翌年も高熱が出て、今度は5分以上続くけいれんを起こしました。このときは夫婦で考えて救急車を呼びました。けいれんのときの受診の基準や、親がとったほうがいい行動を知りたいです。
(お子さん8歳・3歳8か月のママ・パパ)

熱性けいれんを起こしたら、横にする、顔を横に向ける、時間を測る

回答:福井聖子さん

熱性けいれんは、子どもの1割程度に起こるとされ、1~5歳くらいに多くみられます。熱がぐっと上がるだけで、頭の中に火花が散るみたいになり、体がこわばるなどします。

熱性けいれんを起こしたら…

倒れるとケガをするので横にするか、だっこしてください。だっこでこわばりが伝わり怖く感じるのであれば、横にしてあげましょう。顔が上向きだと、おう吐したときに口に詰まってしまうので横に向けるのです。

以前は、舌をかまないように口にものを入れる話がありましたが、それは窒息する恐れがあるので危険です。舌をかんだりはしないので、口にものは入れず、横に向けておけば大丈夫です。そして、時間を計ることが大事です。家のどこかに、秒針付きの時計があるといいですね。

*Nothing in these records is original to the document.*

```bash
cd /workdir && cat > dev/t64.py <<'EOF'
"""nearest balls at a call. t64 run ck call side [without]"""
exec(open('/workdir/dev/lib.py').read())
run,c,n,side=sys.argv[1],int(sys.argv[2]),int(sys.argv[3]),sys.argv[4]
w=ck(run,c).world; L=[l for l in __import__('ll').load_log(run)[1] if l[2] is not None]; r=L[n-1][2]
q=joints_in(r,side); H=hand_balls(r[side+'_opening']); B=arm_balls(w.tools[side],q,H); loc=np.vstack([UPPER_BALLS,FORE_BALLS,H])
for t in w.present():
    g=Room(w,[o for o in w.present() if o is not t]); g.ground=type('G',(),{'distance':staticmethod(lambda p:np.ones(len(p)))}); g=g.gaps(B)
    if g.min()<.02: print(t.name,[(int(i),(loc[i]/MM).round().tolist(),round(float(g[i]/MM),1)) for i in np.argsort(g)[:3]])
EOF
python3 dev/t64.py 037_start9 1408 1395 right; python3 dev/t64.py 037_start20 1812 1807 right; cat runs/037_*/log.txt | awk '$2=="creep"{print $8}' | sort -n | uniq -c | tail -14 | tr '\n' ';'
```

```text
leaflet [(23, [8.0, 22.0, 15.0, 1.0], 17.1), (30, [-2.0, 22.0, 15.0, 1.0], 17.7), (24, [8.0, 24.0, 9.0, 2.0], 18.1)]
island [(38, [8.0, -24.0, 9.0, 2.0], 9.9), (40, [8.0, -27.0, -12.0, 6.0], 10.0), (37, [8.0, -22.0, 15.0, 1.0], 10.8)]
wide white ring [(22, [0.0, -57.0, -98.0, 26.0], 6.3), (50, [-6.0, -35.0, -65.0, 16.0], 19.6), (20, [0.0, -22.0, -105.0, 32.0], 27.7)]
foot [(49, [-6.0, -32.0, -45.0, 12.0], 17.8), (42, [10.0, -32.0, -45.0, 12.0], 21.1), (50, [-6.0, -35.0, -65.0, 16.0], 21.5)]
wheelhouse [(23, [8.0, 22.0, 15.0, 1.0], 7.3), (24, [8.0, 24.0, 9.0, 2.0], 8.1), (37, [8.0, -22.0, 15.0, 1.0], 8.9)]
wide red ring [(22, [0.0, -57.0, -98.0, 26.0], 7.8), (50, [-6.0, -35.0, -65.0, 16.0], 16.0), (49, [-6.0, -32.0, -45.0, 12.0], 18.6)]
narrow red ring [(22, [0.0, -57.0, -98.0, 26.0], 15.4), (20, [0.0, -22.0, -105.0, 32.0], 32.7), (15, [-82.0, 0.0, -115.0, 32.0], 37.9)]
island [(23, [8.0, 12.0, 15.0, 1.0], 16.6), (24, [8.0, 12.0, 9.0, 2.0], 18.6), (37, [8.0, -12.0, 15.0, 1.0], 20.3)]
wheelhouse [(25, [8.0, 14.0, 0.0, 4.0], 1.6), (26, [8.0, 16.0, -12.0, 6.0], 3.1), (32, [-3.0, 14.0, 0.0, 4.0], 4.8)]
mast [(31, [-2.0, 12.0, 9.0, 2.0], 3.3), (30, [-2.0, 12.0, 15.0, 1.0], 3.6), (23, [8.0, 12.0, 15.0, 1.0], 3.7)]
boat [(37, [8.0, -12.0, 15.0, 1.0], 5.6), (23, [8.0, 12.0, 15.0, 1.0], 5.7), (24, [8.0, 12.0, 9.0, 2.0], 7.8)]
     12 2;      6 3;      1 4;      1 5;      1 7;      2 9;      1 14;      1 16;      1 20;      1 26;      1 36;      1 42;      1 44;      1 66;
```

けいれんが止まると、泣き出したり、体の力が抜けて硬直が解けたり、顔色がもどったりします。
ご相談のママ・パパは、対応がすばらしくて、とても頑張ったと思います。

救急車を呼ぶ目安は、5分以上続くけいれん

回答:福井聖子さん

5分で救急車を呼んだこともよいと思います。救急車を呼ぶ目安は、5分以上続くけいれんだといわれています。ただ、厳密に5分というわけではなく、一応の目安です。多くのけいれんは3分以内に止まるので、5分続くときは、もう少し長く続くかもしれません。その時点で救急車を呼ぶと、安全な時間内に到着できるので、「5分で動いてください」と言われています。5分未満でも、心配なら救急車を呼びましょう。

動画は診断に役立つが必須ではない

回答:福井聖子さん

けいれんの様子を撮影した動画は、熱性けいれん以外に、てんかんなどほかの病気が隠れていないかを医師が判断するのに役立ちますが、必須ではありません。動画がなくても、医師から質問があるので診断への影響はありません。

熱性けいれん 観察のポイント

撮影しなくても、観察することが大事です。左右差がないか、黒目はどちらを向いているかなどがポイントです。


専門家からのメッセージ

乳幼児期に看病する経験は、その後の子育てにも生きてくる

福井聖子さん

小さな子どもが熱を出したとき、こんな表情になっている、手が熱くなっているなど、かわいそうだと思って一生懸命に子どもを看病しますよね。その気持ちは、子どもが成長してからも大事なものになっていくと思います。中学生になって思春期に入っても、顔色をみれば体調不良ではないかと感じて、「体調、悪いの?」と言えます。小さいときの経験や積み重ねが、子どもが大きくなってからも生きてくると思います。